During the outbreak of Covid-19 in China, the Centers for Disease Control reported that there were about 106 men infected for every 100 women, according to Stat News. One month later, the difference increased to about 58 percent in men, but the researchers cautioned that the differences were not so much biological as exposure, and that the determining factor in both genders was the immune condition of each patient.

However, as the virus has traveled to other countries, circumstances have changed.

Pregnant women, for example, can infect their babies immediately because of their proximity to the carrier, but not vertically. Also, as Stat adds, “Pregnant women are more susceptible to respiratory pathogens than non-pregnant women.”

Similarly, worldwide statistics have shown how gender roles can “influence where men and women spend their time, and the infectious agents they come into contact with, as well as the nature of exposure, its frequency and its intensity,” according to a 2007 report by the World Health Organization.
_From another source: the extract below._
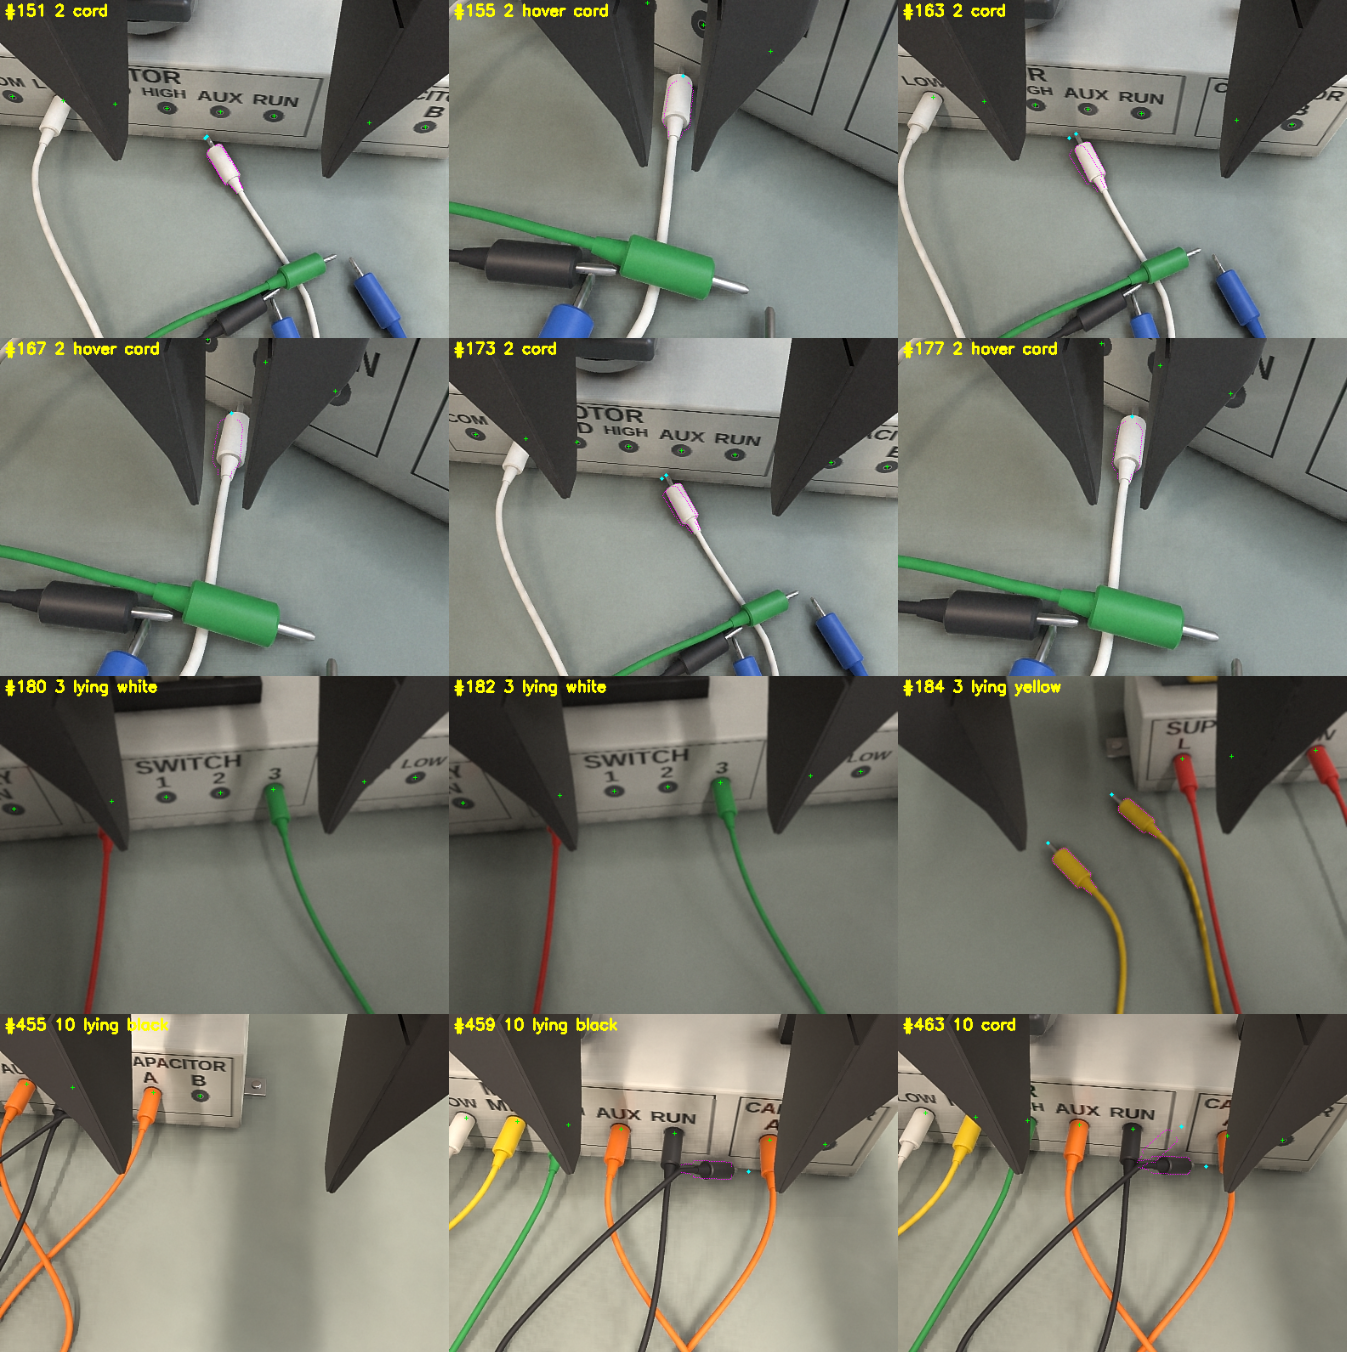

Considering then that “women make up a majority of health care workers, almost 70 percent according to some estimates, and most of them occupy nursing roles on the front lines of efforts to combat and contain outbreaks of disease,” the rate of women at risk worldwide is radically different.

As the New York Times explains, both nurses and care workers in general are more exposed to the virus than other demographics, as are women who mostly occupy the primary roles in the household, “particularly if someone in their family is sick.”

“Economically speaking, outbreaks could have a disproportionately negative impact on women, who make up a large chunk of part-time and informal workers around the world,” the media adds. “Those kinds of jobs are also usually the first to get sliced in periods of economic uncertainty.”

Although the numbers of the coronavirus pandemic are changing every minute, the fact is that the most marginalized communities, i.e. those most often neglected, are those who are not only most at risk but also those who work double to mitigate the effects.